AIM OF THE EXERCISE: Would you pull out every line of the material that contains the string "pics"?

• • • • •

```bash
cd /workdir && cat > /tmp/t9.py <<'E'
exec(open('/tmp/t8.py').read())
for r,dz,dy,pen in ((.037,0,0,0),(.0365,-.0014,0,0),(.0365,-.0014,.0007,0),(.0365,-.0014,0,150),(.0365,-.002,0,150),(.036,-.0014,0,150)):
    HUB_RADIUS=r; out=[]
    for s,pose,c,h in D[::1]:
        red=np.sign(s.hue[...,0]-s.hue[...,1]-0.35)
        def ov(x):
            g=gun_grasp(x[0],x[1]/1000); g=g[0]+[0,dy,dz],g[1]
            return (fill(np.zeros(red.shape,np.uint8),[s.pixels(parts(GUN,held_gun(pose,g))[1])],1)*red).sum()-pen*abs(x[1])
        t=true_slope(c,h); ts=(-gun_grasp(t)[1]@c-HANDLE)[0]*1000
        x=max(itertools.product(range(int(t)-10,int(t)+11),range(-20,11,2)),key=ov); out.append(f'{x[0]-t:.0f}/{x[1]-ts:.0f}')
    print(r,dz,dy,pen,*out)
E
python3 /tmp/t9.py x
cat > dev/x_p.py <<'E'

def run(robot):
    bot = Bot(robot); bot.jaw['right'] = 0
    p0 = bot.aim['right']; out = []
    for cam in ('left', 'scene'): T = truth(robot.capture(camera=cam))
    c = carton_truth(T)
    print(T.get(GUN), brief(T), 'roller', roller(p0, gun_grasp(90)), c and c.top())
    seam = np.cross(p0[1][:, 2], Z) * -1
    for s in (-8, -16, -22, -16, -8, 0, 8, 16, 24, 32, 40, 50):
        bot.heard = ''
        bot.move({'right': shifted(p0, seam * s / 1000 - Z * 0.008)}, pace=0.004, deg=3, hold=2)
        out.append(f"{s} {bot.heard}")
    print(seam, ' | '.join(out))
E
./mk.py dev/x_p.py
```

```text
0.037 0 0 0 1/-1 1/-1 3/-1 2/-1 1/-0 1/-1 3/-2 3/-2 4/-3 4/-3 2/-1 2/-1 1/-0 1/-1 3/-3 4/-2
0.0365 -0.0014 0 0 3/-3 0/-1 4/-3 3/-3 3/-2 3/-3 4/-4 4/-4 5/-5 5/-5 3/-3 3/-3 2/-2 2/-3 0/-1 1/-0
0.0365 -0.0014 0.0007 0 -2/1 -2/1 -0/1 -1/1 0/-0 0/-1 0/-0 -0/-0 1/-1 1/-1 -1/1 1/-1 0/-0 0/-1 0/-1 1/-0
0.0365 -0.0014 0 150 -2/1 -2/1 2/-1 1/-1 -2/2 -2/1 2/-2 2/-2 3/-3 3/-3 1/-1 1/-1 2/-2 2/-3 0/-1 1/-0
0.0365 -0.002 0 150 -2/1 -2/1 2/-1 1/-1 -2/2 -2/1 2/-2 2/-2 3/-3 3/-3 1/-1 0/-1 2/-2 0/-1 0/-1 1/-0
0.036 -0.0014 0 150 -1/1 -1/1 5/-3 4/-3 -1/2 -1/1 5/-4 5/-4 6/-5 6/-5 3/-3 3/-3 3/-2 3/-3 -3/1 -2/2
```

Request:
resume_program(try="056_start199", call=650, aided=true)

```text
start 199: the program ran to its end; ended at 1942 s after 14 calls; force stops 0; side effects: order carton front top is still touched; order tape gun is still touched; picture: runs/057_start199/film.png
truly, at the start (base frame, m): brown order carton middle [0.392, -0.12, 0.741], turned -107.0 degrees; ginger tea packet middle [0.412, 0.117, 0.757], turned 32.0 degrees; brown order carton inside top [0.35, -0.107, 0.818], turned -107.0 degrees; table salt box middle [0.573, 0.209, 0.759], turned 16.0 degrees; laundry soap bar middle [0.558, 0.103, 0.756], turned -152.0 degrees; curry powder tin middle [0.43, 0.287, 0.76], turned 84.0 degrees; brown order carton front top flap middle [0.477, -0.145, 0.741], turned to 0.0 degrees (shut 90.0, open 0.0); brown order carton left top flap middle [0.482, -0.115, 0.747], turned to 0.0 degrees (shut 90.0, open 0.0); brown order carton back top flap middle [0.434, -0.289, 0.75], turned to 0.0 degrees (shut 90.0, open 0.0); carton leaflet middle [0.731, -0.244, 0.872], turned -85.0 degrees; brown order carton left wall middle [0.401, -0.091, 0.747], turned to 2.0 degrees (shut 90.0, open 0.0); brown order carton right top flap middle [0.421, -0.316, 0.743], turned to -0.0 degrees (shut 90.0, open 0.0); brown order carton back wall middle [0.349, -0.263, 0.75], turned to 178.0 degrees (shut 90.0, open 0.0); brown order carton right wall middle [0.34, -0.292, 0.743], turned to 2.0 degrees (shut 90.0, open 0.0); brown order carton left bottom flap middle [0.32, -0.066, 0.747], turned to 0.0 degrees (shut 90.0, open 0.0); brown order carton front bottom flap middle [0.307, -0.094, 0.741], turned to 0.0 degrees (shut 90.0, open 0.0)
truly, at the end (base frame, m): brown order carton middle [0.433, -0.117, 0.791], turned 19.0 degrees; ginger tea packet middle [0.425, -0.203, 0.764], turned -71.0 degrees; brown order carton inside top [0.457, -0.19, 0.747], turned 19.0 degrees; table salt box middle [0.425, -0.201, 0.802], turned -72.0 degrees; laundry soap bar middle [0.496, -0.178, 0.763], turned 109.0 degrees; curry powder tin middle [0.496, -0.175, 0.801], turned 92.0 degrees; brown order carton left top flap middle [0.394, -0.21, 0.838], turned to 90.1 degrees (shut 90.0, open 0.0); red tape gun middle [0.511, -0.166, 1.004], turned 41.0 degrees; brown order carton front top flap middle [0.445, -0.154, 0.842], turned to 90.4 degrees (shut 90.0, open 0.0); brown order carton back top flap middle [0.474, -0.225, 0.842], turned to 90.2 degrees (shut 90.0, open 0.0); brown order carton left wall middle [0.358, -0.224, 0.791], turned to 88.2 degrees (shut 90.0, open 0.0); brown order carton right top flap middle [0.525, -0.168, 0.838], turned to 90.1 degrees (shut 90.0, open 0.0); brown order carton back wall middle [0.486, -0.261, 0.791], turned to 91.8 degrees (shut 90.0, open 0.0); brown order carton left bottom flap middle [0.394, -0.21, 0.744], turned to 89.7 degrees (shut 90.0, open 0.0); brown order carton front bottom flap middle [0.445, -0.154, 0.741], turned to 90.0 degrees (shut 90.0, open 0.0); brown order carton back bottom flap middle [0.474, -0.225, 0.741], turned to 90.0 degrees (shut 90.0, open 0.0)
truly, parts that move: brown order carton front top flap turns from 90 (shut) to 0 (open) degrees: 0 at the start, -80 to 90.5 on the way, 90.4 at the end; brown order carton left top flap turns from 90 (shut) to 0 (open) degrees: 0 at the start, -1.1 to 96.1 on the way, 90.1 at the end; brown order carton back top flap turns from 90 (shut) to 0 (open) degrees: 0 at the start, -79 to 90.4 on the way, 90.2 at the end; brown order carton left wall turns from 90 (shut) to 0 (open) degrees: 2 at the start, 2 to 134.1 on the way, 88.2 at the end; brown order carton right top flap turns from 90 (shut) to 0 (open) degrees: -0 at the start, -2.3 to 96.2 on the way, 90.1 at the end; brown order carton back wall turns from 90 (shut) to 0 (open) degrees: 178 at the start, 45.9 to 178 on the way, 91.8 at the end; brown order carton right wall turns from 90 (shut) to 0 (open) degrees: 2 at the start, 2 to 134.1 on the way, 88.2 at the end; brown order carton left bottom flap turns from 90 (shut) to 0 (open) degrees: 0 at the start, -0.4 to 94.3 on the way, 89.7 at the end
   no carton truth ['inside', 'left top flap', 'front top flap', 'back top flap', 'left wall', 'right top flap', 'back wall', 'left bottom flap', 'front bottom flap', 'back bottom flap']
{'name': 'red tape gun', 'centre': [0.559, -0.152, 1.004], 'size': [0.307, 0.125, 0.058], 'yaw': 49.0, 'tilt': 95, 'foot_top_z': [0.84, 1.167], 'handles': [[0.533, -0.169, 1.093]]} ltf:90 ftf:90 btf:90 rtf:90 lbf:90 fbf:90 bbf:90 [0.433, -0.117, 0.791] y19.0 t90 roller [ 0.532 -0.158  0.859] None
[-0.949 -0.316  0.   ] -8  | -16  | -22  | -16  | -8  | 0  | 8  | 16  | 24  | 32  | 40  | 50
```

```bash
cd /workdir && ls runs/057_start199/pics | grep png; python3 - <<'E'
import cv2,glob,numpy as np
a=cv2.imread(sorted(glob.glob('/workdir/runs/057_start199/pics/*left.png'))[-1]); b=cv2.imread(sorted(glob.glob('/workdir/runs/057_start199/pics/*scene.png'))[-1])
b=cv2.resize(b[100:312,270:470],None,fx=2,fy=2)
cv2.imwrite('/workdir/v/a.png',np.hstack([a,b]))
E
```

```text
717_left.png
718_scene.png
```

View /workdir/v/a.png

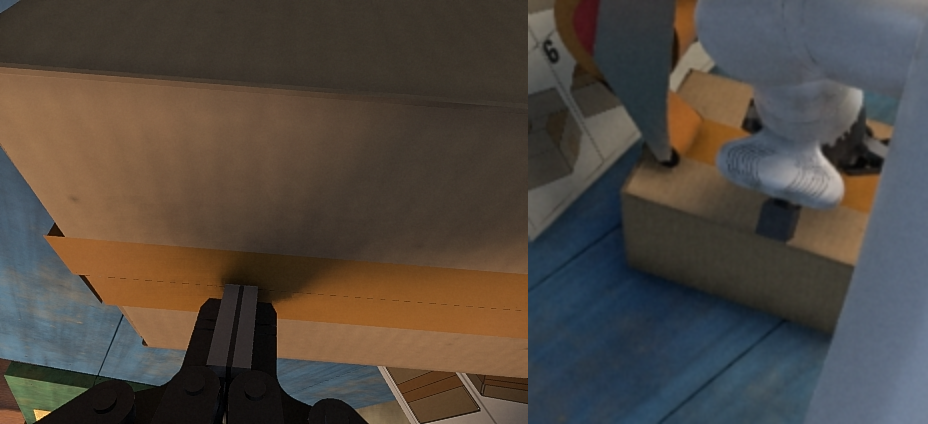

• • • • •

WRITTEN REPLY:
cd /workdir && ls runs/057_start199/pics | grep png; python3 - <<'E'
a=cv2.imread(sorted(glob.glob('/workdir/runs/057_start199/pics/*left.png'))[-1]); b=cv2.imread(sorted(glob.glob('/workdir/runs/057_start199/pics/*scene.png'))[-1])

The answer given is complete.